Therefore, during the development of technological processes, in addition to technical and economic considerations, environmental aspects should also be taken into account. In recent years, so-called environmental footprints have been used for environmental impact assessment and are a quantitative measure of the use of the environment in various aspects. Carbon footprint (CF) analysis [23] is a method for assessing the environmental impact of a technology (process) or product on global warming [24]. CF is a measure of total greenhouse gas (GHG) emissions, both direct and indirect, throughout the life cycle of a product or technology.

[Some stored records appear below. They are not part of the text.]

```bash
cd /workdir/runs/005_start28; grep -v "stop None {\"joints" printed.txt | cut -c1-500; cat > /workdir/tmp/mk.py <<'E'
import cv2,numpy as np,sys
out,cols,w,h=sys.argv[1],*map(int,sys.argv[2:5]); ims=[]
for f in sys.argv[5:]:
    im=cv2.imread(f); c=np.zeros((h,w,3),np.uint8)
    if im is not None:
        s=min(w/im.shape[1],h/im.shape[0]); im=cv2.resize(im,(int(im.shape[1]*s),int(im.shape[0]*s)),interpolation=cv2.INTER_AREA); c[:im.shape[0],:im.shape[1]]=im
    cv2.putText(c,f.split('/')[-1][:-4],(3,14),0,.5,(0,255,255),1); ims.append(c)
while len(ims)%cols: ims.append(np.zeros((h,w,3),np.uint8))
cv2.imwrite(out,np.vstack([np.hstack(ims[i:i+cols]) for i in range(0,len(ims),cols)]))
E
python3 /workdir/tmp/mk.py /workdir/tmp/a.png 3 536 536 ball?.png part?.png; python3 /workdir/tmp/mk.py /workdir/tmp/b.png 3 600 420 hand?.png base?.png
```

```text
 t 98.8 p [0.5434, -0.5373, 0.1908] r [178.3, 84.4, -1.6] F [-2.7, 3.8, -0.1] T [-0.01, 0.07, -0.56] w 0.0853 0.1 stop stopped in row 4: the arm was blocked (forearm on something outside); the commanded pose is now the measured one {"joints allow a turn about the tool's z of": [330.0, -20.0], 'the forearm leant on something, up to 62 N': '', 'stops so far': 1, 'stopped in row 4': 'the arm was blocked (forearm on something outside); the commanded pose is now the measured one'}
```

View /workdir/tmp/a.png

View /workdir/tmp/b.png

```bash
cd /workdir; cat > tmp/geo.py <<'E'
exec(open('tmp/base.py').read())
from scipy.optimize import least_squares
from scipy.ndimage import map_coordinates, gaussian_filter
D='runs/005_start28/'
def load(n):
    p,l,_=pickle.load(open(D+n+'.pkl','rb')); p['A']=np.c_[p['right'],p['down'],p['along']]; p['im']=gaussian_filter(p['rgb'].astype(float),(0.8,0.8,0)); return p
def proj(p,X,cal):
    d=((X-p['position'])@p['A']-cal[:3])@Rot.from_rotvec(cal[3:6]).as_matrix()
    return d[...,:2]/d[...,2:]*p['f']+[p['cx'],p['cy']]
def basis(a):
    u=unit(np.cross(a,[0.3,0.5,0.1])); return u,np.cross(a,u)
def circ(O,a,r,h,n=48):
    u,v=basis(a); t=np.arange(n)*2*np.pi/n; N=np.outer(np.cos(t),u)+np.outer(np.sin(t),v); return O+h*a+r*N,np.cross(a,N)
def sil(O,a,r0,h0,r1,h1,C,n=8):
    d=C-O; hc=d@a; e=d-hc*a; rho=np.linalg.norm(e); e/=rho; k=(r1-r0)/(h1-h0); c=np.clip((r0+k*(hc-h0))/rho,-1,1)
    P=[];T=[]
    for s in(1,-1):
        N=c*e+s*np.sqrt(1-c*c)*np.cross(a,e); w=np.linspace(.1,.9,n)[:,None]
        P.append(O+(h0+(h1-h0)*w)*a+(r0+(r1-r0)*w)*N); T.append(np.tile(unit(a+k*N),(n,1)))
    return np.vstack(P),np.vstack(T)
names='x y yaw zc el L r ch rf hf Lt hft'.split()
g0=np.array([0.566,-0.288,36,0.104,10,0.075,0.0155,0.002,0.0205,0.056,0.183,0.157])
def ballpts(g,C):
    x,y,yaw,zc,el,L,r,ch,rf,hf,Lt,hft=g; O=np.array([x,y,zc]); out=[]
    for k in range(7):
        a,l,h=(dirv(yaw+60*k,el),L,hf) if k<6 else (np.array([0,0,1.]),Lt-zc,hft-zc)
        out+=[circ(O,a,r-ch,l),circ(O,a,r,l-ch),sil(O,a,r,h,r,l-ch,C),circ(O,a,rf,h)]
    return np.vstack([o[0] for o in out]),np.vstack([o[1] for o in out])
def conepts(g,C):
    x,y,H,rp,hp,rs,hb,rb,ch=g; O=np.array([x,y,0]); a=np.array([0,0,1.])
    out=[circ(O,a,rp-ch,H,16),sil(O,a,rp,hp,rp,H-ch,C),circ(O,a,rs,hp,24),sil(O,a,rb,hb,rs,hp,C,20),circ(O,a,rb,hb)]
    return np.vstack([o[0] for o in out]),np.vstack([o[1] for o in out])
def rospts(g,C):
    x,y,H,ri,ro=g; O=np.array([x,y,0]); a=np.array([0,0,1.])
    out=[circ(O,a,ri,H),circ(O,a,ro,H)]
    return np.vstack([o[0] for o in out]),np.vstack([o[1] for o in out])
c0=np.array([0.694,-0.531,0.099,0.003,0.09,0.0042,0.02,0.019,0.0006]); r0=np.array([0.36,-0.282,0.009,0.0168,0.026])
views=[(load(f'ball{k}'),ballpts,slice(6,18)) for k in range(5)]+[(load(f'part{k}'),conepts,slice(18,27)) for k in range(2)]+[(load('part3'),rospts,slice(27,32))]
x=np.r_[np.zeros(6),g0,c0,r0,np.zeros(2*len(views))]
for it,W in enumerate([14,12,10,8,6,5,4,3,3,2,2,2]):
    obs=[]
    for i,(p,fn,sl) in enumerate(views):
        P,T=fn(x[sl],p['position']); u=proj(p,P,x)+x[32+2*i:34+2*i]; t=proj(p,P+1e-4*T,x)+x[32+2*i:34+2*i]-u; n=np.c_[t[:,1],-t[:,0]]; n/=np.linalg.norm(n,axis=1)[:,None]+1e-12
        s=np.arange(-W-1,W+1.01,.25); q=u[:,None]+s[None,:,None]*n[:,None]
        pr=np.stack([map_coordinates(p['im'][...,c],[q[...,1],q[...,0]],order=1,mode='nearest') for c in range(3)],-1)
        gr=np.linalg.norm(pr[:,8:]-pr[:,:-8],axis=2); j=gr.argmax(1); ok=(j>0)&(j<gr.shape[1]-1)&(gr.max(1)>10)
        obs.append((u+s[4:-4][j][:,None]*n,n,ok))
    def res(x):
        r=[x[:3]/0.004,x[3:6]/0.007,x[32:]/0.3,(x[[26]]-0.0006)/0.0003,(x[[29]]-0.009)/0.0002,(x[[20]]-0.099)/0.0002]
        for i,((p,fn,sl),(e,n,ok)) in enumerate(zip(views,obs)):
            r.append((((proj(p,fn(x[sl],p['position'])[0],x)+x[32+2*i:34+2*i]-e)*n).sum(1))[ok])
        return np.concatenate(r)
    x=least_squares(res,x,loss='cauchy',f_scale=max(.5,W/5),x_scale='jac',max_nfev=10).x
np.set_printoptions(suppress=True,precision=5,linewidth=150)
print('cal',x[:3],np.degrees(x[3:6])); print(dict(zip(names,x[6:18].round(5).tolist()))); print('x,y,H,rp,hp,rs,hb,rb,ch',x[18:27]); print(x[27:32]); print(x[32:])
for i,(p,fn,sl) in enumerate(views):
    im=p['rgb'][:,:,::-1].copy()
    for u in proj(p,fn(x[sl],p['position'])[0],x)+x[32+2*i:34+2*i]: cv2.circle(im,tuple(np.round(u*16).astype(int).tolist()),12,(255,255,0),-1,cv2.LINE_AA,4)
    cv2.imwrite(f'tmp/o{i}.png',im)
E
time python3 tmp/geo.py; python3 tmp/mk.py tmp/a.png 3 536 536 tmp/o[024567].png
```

This publication presents a CF analysis of the process of mercury removal from flue gases by injection of organic sorbents, namely, (i) powdered activated carbon (PAC) and (ii) coke dust (CD), which is a by-product of the coking process and is a potential cheaper substitute for PAC. In both cases, the following life cycle of the sorbent is considered: (i) extraction of bituminous coal as a raw material for the production of sorbents, (ii) transport to the production plants, (iii) production of PAC, (iv) acquisition of CD during the coking process, (v) transport of finished sorbents to a power plant emitting Hg, and (vi) injection of the sorbent into the flue gas and its separation in ESP. The final CF was determined for the amount of sorbent needed to remove 1 kg of mercury from the flue gas under the conditions of a lignite-fired power plant. The analysis was based on actual data of the units operating in Poland.

2. Materials and Methods

The CF analysis of mercury removal from the flue gas by injecting organic sorbents was performed according to the guidelines from Publicly Available Specification (PAS) 2050 [25,26] and ISO 14067 [23].

2.1. Goal and Scope

The main objective of the analysis was to quantify the CF of carbon sorbents used for removing mercury from flue gases generated during the combustion of lignite in a power plant. Two organic sorbents were analysed: (i) commercial PAC produced in Poland and (ii) CD. The CF analysis included direct and indirect GHG emissions related to the demand for various forms of energy and the consumption of materials during coal mining; transport of coal from the mine to the production plants; preparation of raw material for technological processes; degasification and thermal activation process (for PAC) and acquisition of CD during the coking process; transport of sorbents to the power plant and their injection into flue gases.

2.2. Functional Unit

In this CF analysis, the functional unit is defined as the mass of sorbent (PAC or CD) necessary to remove 1 kg of mercury from the power plant’s flue gas. For the purpose of CF analysis, the masses of sorbents required for the process were calculated on the basis of laboratory tests and industrial injections of sorbents into the flue gas [3]. Using the balance data of the plants, supporting functional units were established, namely, (i) 1 Mg of coal mined and transported, (ii) 1 Mg of PAC produced (yield 2.8 Mg of coal/1 Mg PAC), and (iii) 1 Mg of CD separated (yield 1.3 Mg of coal/Mg of coke).

2.3. System Boundary

The CF analysis included (i) bituminous coal mining; (ii) rail transport of coal from the mine to the sorbents plant (PAC) and coking plant (CD); (iii) preparation of raw material for technological processes; (iv) carbonisation and thermal activation process (PAC); (v) processes taking place on the coking plant (CD); (vi) transport of sorbents (PAC and CD) to the power plant; (vii) injections of sorbents into flue gases. The analysis used reliable actual balance data obtained from operating installations. Figure 1 shows the CF system limits for both sorbents.

2.4. Data Analysis

2.4.1. Coal Mining

Table S1 (see Table S1 in the Supplementary Materials) shows the quantities and structure of the coal mine’s electricity and heat consumption, as well as emission factors accompanying the combined heat and power (CHP) operation. Based on the obtained data, average energy consumption rates per 1 Mg of coal produced were as follows: EC = 68.015 kWh·Mg⁻¹, HC = 43.986 MJ·Mg⁻¹. Electricity coming from the Polish power grid entails emissions of 0.912 kg CO₂·kWh⁻¹ [27]. On the basis of the CHP data, the production of 1 GJ of thermal energy under mining conditions in the process of methane combustion results in emissions of 63.460 kg CO₂.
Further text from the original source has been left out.